Angela Matthies: Ja, auch über alle Tätigkeitsgruppen kann man eigentlich drei Dinge sagen, die immer wieder angesprochen wurden, sowohl in der Befragung als auch in den danach stattfindenden Workshops. Es ist immer die Frage Kommunikation und Partizipation. Die ist bei keinem so richtig gut ausgeprägt. Jeder hat das Gefühl, oder es ist tatsächlich so: man weiß zu wenig, man kriegt zu wenig Information und es wird zu wenig über die Dinge geredet. Das war ein Punkt. Dann ist ein großer Punkt die Digitalisierung. Natürlich. Jeder wünscht sich die digitale Hochschule. Jeder, oder nicht jeder, aber viele wissen aber auch, was dahinter hängt und haben davor auch Angst, denn sie müssen das dann auch einführen. Das bedeutet Kraft. Das bedeutet Ressourcen. Das bedeutet unter anderem Parallelarbeit. Davor hat man also auch Angst. Das ist auch so ein Punkt. Es ist nicht nur, dass die Digitalisierung gewünscht wird, sondern auch, dass man vor der Digitalisierung Respekt hat. Und, war jetzt nicht überall, aber auch so ein Punkt: Unkenntnis über die Angebote der Personalentwicklung und Weiterbildung.

Katharina Vorwerk: Gibt es eigentlich zwischen den sogenannten Tätigkeitsgruppen, von denen Sie sprachen, Unterschiede? Worüber sind zum Beispiel Professorinnen und Professoren besonders verärgert? Aber was macht sie auch glücklich an der Uni?

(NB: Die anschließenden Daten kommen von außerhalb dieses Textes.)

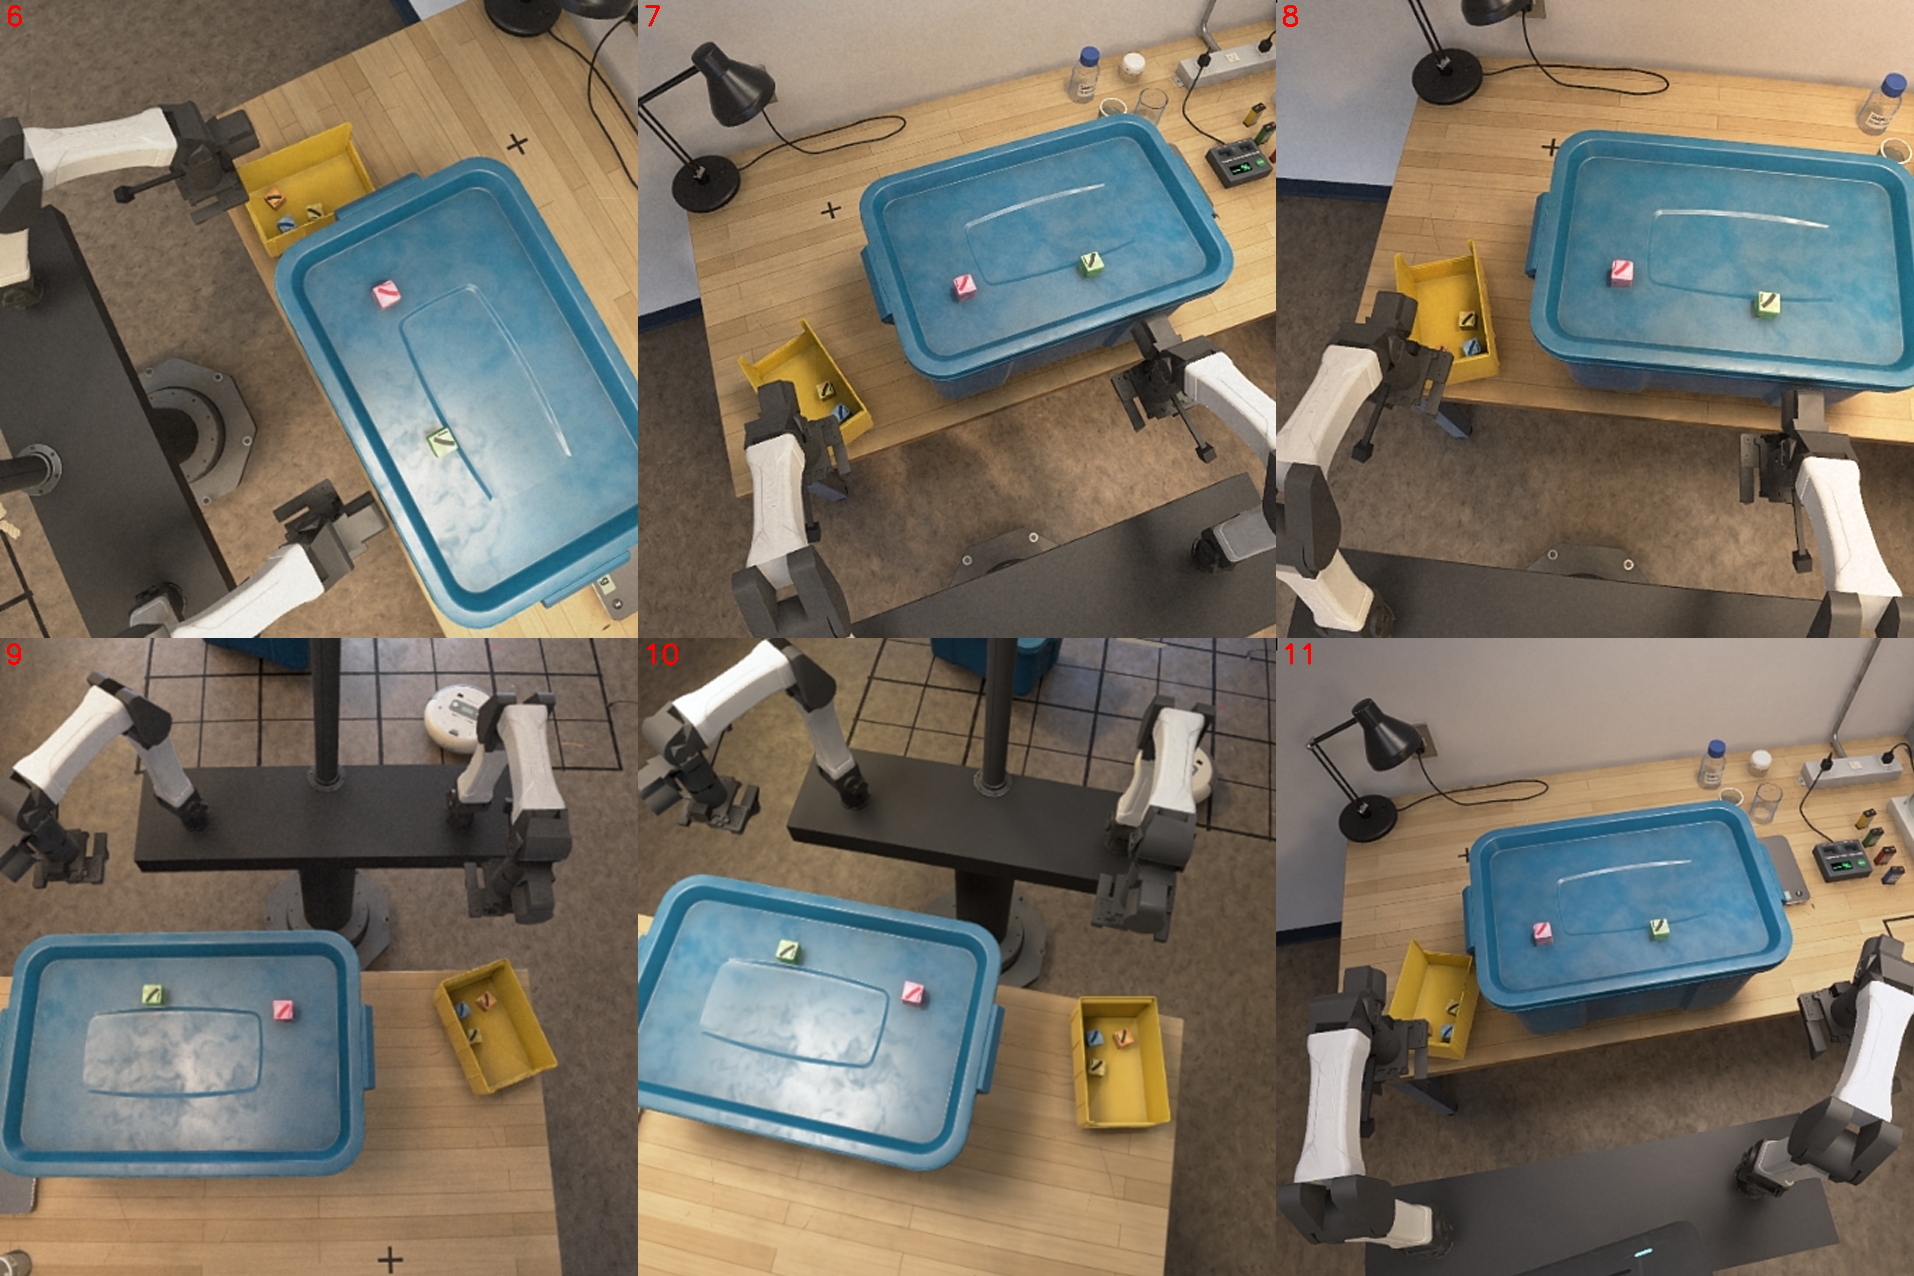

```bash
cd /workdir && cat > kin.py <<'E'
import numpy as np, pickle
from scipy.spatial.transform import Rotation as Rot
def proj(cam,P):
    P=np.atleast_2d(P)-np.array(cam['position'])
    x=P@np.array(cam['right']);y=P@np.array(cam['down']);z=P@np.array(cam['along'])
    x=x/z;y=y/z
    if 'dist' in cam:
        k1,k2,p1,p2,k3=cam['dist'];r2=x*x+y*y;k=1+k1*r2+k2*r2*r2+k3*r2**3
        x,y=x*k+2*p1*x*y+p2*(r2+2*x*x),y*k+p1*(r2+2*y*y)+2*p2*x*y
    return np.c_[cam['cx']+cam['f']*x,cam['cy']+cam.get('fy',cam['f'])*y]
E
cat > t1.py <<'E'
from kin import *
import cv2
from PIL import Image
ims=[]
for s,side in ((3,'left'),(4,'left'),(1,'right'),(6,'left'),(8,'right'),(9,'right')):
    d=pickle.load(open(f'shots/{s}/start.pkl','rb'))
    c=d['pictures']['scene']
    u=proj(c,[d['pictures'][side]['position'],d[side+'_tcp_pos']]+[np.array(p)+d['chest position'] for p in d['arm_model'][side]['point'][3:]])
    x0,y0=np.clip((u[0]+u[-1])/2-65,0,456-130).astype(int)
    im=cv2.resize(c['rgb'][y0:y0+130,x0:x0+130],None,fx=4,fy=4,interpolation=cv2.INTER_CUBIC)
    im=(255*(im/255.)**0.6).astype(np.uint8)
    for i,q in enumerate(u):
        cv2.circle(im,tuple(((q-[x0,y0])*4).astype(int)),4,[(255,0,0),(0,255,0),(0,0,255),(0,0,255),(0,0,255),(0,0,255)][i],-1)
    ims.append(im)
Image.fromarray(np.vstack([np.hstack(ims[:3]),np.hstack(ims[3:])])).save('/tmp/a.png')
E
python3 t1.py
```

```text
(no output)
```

Angela Matthies: Die Professoren sind tatsächlich eine unserer glücklichsten Gruppen, geben eine besonders hohe Arbeitszufriedenheit an. Sie genießen die Freiheiten in der Forschung, allerdings mögen sie nicht die Arbeiten, die damit zusammenhängen, und die in den administrativen Bereich fallen. Das verstehe ich, das ist ja auch nicht originäre Aufgabe, und jeder weiß, dass die Bestimmungen und Einwerbung von Geldern immer schlimmer werden und immer komplizierter, komplexer, man muss so viel bedenken, dass man da die Hälfte der Zeit dafür aufwendet. Das spiegelt sich auch in den Umfrageergebnissen wider. Auch die Selbstbestimmtheit in der Lehre stellt eine große Ressource dar. Das gefällt also unseren Professorinnen und Professoren gut. Sie sind besonders unzufrieden mit ständigen Störungen im Arbeitsablauf und der E-Mail-Flut.

Katharina Vorwerk: Aber ohne E-Mails eben auch keine Kommunikation.

Angela Matthies: Ohne E-Mails keine Kommunikation. Und die Frage ist eben, wie man Kommunikation auch in so einer Gruppe, die wirklich durch viele Dinge stark belastet ist, wie man die strukturiert. Ist ein anderes Feld, aber bewegt uns schon lange. Aber seitdem auch wieder.

Die motivierendsten Faktoren bei den Professoren sind Selbstverwirklichung und soziale Anerkennung. Das erfahren sie als, zumindest den Balken zufolge, schön grün und klein, wie ich vorhin schon gesagt habe, erfahren sie also in ausreichendem Maße und möchten das auch nicht ändern.

Katharina Vorwerk: Sie sprachen von grün und klein – gibt es also über die Professorinnenschaft hinaus vieles Grünes, Kleines, also Dinge, die gut laufen im Arbeitsalltag in den Fakultäten oder in der Verwaltung? Und gleich noch ‘ne Frage hinterher: Waren auch für Sie richtig überraschende Befunde dabei?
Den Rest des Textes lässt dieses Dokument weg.